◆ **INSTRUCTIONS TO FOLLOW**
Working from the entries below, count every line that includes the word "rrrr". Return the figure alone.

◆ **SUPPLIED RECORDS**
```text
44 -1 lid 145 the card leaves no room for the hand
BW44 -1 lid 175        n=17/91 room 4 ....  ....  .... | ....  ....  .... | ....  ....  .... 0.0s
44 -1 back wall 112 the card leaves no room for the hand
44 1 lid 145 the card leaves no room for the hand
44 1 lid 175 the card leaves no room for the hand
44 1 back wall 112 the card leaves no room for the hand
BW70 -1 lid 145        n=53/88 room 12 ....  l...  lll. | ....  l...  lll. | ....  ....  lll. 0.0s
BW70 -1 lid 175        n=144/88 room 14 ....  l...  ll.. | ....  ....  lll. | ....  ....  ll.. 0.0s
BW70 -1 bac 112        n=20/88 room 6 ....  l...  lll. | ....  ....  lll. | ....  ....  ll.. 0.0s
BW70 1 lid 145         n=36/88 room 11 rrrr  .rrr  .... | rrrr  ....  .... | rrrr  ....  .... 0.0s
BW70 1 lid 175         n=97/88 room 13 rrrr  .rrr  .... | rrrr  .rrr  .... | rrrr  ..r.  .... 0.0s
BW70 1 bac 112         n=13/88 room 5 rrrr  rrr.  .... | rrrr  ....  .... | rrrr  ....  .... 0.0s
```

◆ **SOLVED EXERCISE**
3